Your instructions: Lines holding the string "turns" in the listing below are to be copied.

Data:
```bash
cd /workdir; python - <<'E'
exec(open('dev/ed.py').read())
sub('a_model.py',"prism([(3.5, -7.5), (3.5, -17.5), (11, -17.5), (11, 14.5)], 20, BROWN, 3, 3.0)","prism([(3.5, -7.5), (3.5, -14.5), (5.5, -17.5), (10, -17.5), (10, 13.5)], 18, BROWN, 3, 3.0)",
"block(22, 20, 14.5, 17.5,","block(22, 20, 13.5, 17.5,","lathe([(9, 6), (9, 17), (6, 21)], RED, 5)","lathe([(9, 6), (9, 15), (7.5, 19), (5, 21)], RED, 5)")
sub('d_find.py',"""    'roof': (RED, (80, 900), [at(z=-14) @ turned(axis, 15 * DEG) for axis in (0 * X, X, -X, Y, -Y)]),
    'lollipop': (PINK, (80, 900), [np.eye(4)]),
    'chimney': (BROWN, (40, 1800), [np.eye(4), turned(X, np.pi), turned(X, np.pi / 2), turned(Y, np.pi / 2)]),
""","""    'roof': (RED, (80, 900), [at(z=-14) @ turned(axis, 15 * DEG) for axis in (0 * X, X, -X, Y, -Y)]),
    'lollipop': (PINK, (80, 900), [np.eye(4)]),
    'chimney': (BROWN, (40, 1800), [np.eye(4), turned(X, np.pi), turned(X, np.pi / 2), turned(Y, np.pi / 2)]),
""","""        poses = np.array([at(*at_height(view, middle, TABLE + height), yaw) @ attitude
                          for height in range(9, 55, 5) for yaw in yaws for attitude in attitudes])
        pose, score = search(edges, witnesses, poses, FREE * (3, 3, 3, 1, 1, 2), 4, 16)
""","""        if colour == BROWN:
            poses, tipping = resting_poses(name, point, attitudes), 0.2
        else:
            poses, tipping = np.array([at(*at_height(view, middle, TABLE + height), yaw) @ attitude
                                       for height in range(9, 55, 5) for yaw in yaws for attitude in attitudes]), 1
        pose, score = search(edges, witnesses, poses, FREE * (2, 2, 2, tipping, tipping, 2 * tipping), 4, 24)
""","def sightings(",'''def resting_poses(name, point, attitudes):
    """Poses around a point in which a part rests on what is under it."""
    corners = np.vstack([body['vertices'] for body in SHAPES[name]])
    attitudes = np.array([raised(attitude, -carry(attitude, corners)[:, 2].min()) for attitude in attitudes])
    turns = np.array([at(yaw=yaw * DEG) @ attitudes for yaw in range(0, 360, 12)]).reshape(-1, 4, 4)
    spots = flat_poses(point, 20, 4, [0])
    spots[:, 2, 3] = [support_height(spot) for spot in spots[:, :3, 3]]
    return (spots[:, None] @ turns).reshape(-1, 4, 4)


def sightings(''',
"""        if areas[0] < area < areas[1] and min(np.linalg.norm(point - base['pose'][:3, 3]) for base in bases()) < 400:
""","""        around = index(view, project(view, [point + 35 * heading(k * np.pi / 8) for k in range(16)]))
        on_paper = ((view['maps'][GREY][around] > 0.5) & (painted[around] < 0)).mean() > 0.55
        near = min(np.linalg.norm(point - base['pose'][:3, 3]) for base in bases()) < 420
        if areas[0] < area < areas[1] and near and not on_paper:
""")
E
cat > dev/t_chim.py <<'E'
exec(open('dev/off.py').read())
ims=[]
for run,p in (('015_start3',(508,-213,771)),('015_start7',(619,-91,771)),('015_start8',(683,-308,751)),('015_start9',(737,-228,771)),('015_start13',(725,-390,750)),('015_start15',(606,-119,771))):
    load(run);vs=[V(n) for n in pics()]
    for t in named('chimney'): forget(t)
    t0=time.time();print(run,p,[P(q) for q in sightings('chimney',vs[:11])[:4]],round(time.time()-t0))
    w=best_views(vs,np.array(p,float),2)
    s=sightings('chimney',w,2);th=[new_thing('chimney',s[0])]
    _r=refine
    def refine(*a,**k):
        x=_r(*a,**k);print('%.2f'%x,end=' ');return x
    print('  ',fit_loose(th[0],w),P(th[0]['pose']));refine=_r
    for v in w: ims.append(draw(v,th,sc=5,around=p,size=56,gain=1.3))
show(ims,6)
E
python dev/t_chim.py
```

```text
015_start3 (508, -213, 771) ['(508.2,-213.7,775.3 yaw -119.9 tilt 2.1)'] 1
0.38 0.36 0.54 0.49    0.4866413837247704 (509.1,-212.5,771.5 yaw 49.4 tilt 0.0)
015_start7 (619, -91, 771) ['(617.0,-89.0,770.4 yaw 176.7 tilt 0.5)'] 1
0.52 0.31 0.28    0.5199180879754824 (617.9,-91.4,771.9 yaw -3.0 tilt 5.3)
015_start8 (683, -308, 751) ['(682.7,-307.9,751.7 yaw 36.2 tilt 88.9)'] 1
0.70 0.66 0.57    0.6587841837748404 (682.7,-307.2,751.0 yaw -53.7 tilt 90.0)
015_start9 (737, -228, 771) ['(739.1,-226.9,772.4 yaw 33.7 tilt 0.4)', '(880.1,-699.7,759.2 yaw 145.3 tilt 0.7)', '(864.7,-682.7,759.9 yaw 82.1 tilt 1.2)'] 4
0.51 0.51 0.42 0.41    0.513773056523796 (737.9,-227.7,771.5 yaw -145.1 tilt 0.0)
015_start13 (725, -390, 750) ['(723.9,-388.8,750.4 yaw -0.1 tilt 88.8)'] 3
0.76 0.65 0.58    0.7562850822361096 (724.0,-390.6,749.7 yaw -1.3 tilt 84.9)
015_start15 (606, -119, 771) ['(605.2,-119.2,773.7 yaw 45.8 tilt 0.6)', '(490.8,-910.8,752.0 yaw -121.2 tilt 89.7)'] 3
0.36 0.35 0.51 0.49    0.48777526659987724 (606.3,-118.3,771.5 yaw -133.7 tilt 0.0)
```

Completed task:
    turns = np.array([at(yaw=yaw * DEG) @ attitudes for yaw in range(0, 360, 12)]).reshape(-1, 4, 4)
    return (spots[:, None] @ turns).reshape(-1, 4, 4)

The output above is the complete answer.